In: Economics
1. Which market structure results in an efficient outcome and why?
2. Since a perfectly competitive firm can sell as much as it wishes at the market price, why can the firm not simply increase its profits by selling an extremely high quantity?
3. Business is booming at the local McDonald’s restaurant. It is contemplating adding a new grill and french-fry machine, but the day supervisor suggests simply hiring more workers. How should the manager decide which alternative to pursue?
4. ALCOA does not have the monopoly power it once had. How do you suppose their barriers to entry were weakened?
5. A monopoly firm is free to charge any price it wishes. What constrains its choice of a price?

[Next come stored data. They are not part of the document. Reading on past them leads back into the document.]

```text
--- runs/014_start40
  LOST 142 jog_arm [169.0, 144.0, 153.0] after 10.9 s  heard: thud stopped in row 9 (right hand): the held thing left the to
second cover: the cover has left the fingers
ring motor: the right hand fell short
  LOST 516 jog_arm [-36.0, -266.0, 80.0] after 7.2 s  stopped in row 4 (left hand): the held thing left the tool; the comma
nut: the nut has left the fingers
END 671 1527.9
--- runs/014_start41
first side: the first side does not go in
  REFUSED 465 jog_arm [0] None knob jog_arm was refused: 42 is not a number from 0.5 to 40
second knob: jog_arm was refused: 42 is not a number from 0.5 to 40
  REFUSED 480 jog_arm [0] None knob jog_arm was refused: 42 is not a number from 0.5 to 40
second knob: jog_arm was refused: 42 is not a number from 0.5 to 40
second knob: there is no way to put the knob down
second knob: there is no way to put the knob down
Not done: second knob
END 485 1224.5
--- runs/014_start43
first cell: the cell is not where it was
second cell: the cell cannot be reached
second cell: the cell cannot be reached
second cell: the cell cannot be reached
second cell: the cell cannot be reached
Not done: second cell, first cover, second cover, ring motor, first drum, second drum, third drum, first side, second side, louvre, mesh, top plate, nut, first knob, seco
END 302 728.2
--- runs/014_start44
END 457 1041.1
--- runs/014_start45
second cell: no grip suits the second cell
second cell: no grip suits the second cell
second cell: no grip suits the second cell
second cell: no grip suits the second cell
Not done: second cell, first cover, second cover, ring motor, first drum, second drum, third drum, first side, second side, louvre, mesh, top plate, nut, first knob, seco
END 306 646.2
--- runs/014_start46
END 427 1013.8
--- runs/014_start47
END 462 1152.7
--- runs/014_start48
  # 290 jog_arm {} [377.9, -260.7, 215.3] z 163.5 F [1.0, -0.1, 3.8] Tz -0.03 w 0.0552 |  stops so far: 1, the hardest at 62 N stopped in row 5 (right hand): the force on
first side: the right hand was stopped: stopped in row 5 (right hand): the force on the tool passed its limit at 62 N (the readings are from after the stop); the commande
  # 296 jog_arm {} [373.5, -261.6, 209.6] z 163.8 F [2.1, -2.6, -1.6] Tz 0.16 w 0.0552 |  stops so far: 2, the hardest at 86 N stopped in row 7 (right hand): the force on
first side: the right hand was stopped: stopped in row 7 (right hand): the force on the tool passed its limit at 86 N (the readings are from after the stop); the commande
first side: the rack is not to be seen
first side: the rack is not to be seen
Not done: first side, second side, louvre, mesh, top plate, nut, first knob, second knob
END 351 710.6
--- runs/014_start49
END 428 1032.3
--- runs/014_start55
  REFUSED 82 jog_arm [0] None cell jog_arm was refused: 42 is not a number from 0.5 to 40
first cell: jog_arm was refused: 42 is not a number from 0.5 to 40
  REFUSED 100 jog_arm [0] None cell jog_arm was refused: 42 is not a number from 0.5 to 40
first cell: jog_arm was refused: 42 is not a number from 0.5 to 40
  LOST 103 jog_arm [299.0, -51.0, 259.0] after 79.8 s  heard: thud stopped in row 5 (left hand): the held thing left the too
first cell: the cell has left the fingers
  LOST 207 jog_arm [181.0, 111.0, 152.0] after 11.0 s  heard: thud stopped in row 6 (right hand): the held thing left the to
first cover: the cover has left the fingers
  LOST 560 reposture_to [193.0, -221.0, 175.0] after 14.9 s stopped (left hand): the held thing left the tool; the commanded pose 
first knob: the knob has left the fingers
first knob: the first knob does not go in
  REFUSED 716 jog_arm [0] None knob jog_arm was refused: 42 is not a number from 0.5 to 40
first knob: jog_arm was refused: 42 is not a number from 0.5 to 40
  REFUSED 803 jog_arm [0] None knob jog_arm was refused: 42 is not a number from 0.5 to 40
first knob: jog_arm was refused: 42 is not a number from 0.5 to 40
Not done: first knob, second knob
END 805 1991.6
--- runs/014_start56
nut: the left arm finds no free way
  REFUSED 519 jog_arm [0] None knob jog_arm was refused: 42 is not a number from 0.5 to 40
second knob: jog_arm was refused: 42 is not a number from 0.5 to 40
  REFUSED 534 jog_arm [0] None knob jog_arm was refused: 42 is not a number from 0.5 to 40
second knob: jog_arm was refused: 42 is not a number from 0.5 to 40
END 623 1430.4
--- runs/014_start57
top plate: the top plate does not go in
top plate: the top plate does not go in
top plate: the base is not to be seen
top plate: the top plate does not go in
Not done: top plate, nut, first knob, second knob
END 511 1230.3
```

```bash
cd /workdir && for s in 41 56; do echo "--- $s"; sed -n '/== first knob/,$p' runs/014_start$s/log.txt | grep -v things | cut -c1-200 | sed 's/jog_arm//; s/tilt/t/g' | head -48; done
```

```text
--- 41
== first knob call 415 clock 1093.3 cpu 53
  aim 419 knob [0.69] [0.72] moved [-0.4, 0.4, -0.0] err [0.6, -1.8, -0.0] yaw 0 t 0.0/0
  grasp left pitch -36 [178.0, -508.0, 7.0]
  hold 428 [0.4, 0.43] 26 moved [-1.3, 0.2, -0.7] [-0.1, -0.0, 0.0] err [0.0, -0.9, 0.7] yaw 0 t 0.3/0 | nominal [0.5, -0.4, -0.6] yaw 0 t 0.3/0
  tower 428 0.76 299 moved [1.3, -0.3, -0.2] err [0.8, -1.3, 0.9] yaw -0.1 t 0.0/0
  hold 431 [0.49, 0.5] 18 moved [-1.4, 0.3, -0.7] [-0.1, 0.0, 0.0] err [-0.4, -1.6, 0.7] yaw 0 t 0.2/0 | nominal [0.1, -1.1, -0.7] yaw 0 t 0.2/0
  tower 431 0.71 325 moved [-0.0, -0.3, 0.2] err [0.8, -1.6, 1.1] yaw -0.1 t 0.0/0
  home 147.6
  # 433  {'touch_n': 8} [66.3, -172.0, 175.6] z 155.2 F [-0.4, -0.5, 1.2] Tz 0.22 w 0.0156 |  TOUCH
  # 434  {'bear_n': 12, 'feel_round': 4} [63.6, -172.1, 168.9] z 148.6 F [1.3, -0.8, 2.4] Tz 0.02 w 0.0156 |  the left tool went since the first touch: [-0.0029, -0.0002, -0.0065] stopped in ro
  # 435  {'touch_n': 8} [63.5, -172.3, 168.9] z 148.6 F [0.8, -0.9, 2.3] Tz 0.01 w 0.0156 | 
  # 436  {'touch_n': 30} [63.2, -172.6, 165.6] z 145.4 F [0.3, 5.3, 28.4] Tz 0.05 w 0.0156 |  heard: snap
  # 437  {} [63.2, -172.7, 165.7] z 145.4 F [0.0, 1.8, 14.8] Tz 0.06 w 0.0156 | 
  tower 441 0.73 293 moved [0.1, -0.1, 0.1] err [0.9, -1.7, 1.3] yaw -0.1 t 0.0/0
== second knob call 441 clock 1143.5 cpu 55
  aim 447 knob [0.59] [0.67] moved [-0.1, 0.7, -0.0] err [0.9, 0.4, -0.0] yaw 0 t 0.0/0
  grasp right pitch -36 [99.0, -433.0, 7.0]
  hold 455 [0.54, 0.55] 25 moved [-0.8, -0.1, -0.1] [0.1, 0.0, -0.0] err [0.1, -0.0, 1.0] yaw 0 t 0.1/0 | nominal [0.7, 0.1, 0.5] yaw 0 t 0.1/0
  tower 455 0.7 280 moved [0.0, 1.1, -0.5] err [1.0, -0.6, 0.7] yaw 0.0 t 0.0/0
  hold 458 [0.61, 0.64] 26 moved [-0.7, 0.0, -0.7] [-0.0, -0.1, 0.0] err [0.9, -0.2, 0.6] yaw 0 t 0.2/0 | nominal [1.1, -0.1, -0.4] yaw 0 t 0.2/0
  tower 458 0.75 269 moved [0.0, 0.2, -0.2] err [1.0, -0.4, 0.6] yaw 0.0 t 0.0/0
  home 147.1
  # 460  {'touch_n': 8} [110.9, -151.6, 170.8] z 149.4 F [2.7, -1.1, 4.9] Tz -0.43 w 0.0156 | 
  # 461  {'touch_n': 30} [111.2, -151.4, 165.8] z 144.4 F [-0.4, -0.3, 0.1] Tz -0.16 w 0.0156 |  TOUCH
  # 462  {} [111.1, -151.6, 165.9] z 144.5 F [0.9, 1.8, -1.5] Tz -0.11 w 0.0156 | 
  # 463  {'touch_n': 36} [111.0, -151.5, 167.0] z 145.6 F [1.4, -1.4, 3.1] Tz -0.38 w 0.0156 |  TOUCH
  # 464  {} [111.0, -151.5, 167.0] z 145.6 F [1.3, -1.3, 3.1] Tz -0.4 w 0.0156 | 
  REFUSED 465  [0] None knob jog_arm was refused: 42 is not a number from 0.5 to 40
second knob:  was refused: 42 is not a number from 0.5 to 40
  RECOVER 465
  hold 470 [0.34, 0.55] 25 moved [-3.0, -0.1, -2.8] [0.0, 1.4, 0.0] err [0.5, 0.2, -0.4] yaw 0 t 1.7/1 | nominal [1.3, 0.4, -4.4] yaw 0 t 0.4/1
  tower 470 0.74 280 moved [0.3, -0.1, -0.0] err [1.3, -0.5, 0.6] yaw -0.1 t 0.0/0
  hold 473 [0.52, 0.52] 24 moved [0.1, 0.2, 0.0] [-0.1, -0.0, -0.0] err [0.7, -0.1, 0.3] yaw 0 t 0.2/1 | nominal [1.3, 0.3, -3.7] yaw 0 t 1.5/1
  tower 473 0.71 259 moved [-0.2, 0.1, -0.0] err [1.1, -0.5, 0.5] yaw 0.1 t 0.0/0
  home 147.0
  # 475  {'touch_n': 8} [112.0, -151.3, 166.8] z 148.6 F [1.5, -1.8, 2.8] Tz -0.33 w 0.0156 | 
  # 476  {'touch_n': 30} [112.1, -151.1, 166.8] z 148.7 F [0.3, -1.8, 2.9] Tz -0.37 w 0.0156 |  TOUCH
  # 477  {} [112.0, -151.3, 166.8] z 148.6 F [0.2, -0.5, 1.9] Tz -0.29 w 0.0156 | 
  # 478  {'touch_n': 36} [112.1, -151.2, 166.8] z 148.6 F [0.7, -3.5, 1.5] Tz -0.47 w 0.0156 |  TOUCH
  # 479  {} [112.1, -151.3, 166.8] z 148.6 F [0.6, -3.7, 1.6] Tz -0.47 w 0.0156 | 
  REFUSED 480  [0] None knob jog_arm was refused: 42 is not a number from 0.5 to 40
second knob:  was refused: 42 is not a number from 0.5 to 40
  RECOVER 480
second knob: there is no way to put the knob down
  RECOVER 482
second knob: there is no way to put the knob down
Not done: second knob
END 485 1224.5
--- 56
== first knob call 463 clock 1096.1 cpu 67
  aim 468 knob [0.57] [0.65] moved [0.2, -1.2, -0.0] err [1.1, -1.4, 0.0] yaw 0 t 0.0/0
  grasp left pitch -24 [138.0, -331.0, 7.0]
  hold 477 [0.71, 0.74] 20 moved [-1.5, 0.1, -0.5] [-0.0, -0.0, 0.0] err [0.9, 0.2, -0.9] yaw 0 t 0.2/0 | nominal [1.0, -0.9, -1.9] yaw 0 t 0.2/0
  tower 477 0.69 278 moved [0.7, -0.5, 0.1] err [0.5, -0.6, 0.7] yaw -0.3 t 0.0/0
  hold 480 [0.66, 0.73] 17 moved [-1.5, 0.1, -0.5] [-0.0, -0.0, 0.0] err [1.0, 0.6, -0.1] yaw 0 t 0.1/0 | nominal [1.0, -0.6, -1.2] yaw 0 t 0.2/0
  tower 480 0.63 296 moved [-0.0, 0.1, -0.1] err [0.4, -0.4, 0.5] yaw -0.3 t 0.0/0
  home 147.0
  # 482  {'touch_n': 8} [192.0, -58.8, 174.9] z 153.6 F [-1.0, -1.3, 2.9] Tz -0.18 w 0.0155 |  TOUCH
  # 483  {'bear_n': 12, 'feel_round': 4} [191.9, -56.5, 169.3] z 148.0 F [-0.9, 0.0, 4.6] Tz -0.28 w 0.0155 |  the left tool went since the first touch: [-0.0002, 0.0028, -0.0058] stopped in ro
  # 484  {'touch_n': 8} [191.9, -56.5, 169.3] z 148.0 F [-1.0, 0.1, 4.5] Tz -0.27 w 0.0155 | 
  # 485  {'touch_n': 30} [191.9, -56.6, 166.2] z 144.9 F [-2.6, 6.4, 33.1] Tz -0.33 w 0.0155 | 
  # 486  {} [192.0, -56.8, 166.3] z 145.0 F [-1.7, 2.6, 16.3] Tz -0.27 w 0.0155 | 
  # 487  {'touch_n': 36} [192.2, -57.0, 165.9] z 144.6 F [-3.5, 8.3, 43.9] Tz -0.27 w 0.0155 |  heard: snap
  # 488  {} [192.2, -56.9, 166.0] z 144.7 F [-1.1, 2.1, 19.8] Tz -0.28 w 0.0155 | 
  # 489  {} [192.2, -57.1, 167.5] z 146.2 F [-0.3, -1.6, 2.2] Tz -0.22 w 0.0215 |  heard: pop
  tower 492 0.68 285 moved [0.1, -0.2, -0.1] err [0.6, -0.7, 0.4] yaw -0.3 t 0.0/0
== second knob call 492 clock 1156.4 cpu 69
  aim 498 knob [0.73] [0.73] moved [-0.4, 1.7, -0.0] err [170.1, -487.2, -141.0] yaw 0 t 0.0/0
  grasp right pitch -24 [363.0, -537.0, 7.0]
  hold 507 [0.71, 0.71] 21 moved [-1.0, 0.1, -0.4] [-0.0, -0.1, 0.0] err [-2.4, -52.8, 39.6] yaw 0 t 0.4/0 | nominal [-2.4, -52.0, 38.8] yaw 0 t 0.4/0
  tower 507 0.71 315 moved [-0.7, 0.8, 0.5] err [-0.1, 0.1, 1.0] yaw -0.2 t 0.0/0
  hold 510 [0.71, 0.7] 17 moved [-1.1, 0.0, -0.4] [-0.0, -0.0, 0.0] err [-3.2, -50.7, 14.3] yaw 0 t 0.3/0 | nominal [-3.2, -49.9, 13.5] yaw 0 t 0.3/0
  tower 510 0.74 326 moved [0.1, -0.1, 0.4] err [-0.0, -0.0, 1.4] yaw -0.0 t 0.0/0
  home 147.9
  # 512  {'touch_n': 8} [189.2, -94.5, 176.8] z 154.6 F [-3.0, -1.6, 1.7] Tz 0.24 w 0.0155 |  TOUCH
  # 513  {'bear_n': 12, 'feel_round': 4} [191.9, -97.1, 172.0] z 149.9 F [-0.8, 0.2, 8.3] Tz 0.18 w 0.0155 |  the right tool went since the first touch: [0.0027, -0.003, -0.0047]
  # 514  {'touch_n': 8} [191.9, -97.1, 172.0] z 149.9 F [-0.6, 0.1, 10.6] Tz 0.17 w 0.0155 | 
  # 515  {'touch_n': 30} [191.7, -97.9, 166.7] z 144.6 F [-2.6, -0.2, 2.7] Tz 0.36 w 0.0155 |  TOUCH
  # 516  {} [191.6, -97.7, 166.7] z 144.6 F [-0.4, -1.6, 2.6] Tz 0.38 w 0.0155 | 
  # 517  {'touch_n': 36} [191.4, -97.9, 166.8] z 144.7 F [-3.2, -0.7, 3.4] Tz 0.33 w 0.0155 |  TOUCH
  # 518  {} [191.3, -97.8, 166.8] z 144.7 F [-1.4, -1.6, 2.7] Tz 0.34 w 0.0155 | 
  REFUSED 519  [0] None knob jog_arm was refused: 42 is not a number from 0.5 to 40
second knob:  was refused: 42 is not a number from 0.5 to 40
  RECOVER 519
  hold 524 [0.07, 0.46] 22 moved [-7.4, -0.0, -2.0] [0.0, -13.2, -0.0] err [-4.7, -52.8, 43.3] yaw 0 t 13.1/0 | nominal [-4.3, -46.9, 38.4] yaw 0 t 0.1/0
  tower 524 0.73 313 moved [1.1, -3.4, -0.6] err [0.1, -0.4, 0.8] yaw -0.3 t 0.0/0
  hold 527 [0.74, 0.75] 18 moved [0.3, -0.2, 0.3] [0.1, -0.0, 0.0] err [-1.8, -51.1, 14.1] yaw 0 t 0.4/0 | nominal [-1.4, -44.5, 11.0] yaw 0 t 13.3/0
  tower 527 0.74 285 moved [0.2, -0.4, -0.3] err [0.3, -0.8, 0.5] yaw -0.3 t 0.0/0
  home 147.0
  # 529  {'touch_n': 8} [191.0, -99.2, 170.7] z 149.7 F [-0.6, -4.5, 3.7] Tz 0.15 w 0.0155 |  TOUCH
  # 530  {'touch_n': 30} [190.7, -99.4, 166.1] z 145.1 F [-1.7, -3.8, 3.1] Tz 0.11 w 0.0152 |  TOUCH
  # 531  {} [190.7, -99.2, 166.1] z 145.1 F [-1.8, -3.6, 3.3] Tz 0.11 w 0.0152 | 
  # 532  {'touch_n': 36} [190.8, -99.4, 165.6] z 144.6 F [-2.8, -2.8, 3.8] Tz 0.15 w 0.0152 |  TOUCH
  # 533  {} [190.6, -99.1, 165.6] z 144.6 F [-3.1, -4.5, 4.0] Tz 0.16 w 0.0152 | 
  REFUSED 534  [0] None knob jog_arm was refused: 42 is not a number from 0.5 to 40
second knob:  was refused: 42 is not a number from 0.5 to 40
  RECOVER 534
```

6. Many manufacturers of clothing and other consumer goods open stores in outlet malls where they charge much lower prices than they charge in their own stores located within cities. Outlet malls are typically located a considerable distance from major metropolitan areas, and stores in them typically charge much lower prices than do stores located within cities. Given that both sets of stores are often owned by the same firm, explain this price discrimination based on likely differences in the price elasticity of demand between consumers in the two types of stores.
7. Aside from advertising, how can monopolistically competitive firms increase demand for their products?
1. Perfect competition is a good market structure that does an efficient allocation of resources. This efficiency is achieved because the profit-maximizing quantity of output produced causes price and marginal cost equal. In this type of market, it is customers are expected too have enough information. Firms in a perfectly competitive market must adhere to certain aspects of the market to remain profitable.
2. Firms cannot simply increase its profits by selling an extremely high quantity simply because marginal and average cost increases with increasing productivity.
3. I think purchasing a new machine would work better since it is a one time investment and It will also increase ROIC but there will be no change in ROIC if they hire new employees.
4. There are economic barriers that doesn't allow new entrants to enter a market. Some of the main factors that doesn't allow competitors to join the industry are legal, technological or financial factors.
Reasons why ALCOA's barrier to entry became weak;
After so many years of ALCOA's successful monopoly, it was charged illegal monopoly and thus was taken to the court. The judge announced that it should allow other similar companies to enter the market as well. This weakened ALCOA entry.
5. Businesses set prices for their goods and services by studying and researching about supply and demand. The main aim of companies is to make profit.
7. Monopolistically competitive firms increase demand for their products by product differentiation. They can simply make different products that separate them from other firms.